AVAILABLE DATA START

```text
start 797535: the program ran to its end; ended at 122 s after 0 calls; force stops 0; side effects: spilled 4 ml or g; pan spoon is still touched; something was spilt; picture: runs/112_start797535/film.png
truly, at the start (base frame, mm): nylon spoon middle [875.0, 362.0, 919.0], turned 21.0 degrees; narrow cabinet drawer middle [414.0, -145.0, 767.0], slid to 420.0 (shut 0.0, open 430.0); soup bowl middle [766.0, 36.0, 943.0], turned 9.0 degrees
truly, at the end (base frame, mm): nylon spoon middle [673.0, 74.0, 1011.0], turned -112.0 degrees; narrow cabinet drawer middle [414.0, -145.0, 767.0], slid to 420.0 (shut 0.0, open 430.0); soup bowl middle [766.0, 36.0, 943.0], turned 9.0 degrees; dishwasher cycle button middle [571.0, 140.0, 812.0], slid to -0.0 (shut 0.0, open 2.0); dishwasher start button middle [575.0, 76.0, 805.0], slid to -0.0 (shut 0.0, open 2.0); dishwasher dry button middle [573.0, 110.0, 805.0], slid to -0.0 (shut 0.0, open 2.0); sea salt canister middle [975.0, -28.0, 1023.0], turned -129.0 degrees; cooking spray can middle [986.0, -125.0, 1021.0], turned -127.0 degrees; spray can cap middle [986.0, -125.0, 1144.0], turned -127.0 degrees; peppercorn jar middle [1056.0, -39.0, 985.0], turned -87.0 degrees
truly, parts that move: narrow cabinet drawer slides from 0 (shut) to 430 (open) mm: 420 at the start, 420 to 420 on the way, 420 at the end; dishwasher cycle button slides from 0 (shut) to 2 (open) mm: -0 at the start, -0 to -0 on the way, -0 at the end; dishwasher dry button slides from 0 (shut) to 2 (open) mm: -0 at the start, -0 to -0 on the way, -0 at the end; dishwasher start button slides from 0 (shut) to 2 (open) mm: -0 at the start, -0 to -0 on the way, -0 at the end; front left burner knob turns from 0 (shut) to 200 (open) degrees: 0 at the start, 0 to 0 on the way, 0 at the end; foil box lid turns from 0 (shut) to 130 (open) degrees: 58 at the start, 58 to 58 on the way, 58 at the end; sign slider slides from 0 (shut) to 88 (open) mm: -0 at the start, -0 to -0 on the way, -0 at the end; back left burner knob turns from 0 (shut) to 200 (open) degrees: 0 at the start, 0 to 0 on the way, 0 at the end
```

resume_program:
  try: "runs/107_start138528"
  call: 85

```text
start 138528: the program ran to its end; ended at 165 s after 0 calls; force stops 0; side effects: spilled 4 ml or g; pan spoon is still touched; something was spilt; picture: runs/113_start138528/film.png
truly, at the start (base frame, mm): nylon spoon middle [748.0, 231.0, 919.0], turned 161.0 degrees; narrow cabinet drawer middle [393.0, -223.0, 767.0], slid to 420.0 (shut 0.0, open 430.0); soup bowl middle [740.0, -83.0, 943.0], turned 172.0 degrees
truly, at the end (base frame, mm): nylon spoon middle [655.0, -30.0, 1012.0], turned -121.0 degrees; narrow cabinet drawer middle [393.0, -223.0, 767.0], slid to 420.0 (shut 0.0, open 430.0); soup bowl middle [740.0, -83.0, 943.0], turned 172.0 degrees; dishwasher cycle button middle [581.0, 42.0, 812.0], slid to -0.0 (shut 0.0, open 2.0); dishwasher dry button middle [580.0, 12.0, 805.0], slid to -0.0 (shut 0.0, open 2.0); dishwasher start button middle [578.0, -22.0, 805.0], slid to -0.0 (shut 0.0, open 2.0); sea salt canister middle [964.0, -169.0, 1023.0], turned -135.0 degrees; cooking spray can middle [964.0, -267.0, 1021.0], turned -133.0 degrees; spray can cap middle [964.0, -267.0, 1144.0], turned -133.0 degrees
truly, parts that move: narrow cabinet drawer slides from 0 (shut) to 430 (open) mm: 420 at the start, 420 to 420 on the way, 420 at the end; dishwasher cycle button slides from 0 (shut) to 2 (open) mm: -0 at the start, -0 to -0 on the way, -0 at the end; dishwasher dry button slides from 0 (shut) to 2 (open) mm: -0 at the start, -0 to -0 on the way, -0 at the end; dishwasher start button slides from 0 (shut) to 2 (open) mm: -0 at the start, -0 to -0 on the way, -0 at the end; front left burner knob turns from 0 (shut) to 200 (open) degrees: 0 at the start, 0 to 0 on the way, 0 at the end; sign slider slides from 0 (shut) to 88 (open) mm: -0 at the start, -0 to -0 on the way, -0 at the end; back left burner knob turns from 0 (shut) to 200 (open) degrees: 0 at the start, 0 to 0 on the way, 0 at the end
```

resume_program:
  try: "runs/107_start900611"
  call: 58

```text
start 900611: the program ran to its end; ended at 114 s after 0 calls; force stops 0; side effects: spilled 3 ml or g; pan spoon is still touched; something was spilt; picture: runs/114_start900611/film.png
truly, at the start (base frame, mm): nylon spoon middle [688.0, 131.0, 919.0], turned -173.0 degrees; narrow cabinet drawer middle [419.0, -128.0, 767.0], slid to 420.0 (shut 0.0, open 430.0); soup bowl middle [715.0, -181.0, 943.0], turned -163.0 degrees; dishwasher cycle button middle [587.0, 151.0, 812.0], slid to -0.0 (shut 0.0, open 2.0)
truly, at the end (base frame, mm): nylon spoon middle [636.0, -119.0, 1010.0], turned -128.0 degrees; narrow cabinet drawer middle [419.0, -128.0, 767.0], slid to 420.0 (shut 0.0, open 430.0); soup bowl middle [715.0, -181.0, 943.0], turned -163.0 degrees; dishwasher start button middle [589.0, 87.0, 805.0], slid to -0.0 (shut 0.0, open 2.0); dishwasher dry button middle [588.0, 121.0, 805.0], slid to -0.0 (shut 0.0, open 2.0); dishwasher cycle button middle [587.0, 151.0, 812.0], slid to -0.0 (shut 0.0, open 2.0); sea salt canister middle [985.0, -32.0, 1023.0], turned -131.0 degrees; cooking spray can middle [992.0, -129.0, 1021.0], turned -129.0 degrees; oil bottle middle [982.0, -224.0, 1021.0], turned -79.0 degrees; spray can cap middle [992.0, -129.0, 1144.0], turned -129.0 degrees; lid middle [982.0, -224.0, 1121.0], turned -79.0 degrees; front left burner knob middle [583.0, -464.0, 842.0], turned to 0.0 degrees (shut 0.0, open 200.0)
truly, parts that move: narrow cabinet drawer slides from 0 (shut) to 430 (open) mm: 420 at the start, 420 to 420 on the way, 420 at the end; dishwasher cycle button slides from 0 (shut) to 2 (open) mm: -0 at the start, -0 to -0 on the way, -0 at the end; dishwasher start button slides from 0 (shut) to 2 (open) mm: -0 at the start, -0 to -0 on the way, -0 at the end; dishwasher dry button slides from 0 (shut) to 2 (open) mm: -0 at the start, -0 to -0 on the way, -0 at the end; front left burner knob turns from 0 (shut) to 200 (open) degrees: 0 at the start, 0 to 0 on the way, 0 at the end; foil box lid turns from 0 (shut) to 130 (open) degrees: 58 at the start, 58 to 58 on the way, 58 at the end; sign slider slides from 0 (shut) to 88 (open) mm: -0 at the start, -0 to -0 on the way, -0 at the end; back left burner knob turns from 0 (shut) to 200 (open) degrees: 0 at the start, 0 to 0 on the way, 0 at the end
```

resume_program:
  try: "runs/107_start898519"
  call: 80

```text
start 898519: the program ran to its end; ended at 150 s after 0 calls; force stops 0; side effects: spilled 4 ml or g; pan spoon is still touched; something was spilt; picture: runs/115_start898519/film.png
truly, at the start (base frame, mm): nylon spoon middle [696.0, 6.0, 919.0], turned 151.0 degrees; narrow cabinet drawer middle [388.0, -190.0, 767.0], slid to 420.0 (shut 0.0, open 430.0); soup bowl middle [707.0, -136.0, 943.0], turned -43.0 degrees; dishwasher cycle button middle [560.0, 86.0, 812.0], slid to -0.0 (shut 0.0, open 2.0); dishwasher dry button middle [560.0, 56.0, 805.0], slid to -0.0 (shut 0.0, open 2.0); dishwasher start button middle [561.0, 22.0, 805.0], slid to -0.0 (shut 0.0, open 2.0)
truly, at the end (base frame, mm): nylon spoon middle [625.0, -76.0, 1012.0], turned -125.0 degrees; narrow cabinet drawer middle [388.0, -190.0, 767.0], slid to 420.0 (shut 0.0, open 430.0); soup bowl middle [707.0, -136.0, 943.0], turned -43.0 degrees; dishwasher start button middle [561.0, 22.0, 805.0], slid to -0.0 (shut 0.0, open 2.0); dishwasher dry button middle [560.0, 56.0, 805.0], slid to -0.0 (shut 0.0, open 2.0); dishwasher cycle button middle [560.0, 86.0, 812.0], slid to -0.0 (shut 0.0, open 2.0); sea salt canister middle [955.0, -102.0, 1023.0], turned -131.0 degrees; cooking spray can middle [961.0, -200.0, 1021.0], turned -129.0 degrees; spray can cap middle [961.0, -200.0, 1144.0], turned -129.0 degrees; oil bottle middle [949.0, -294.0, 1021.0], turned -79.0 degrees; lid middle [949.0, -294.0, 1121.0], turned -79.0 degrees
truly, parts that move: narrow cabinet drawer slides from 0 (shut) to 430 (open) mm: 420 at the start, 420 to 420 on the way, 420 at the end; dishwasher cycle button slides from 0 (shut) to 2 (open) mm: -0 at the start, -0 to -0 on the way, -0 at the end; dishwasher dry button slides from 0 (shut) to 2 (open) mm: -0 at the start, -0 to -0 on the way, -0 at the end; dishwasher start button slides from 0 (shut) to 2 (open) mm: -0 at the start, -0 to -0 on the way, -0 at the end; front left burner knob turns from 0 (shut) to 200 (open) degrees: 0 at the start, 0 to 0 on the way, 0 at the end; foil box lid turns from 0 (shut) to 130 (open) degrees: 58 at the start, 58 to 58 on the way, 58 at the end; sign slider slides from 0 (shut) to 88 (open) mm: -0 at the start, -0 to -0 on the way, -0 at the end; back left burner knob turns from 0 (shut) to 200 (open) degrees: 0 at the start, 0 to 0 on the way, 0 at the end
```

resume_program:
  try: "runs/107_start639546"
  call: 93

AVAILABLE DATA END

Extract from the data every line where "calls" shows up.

start 797535: the program ran to its end; ended at 122 s after 0 calls; force stops 0; side effects: spilled 4 ml or g; pan spoon is still touched; something was spilt; picture: runs/112_start797535/film.png
start 138528: the program ran to its end; ended at 165 s after 0 calls; force stops 0; side effects: spilled 4 ml or g; pan spoon is still touched; something was spilt; picture: runs/113_start138528/film.png
start 900611: the program ran to its end; ended at 114 s after 0 calls; force stops 0; side effects: spilled 3 ml or g; pan spoon is still touched; something was spilt; picture: runs/114_start900611/film.png
start 898519: the program ran to its end; ended at 150 s after 0 calls; force stops 0; side effects: spilled 4 ml or g; pan spoon is still touched; something was spilt; picture: runs/115_start898519/film.png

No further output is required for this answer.